America’s dangerous oil addiction

By Pitt News Staff

Did you hear? Gas prices could hit $4 per gallon this summer, according to the U.S. Department… Did you hear? Gas prices could hit $4 per gallon this summer, according to the U.S. Department of Energy. Add in the sweltering summer heat and Americans’ inexplicable love for enormous gas-guzzling vehicles, and we’re looking at one unhappy nation.

In other news, the government is trying to solve this problem in the most inefficient way possible. Again.

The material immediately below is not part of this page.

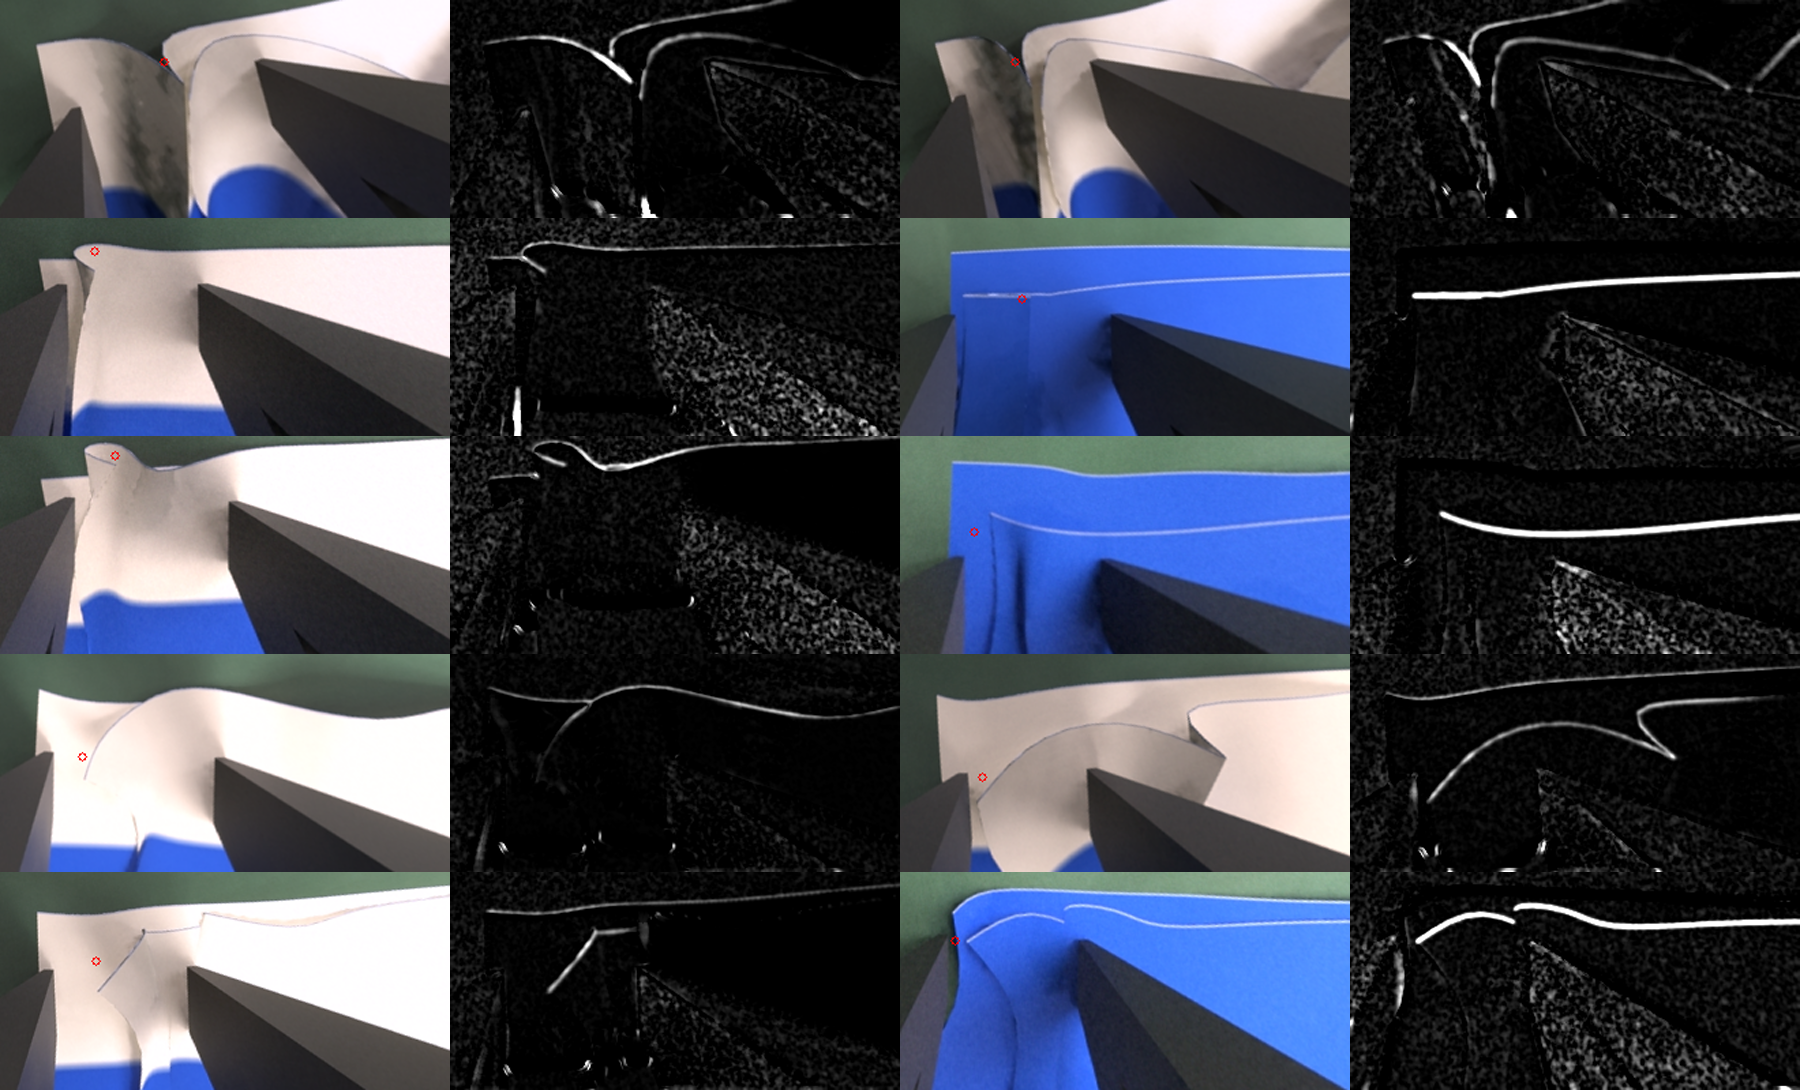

Keeping in tradition (another thing we love in America) with our long history of concessions, special exceptions and bad decisions when it comes to getting oil, the government is attempting – yet again – to soothe relations with the crazy and ethically questionable dictator of instead of investing money in alternative energy sources and attempting to finally make a clean break from our dependence on oil-producing countries.

This month’s lucky OPEC member of choice is everyone’s favorite South American dictator: Hugo Chavez.

“Elected” as president of Venezuela in 1998, Chavez is a 54-year-old firecracker and two-time winner of Time Magazine’s 100 most influential people. He has been accused of multiple counts of election fraud in his own country and others, using his power and oil money to seat political allies in the neighboring countries of Ecuador, Bolivia and Nicaragua and is often likened to Louis XIV of France (ouch).

Chavez also allegedly once referred to President George W. Bush as “the devil.”

Despite these claims, the U.S. government has played nice with Chavez, offering up the lack of hard evidence in proving any of the above allegations as an excuse to continue importing approximately 12 percent of our oil from Chavez’s sticky fingers, making Venezuela our third largest source of petroleum.

But last week, ironically amid a bout of record-breaking gas prices, The Wall Street Journal reported that U.S. officials have authenticated a collection of computer files “closely tying Venezuela’s President Hugo Chavez to communist rebels seeking to topple Colombia’s government.”

Ladies and gentlemen, I give you hard evidence.

This puts the United States in an extremely delicate position. The documents report that Chavez offered to arm the guerillas with rocket-propelled grenades and ground-to-air missiles, which in the classic definition of the term, makes the Venezuelan government a state sponsor of terrorism.

Normally, as in the case of Cuba and North Korea, this would call for U.S. sanctions against the country and a ban on its exports.

But an embargo on Venezuelan oil might hurt the United States as much or more than it hurts Chavez, especially with gas prices already climbing to new and ridiculously high rates. It could effectively throw the U.S. economy into chaos, and it goes without saying that the American people won’t be happy when they have to pay $5-plus for a gallon of gas. Not happy at all.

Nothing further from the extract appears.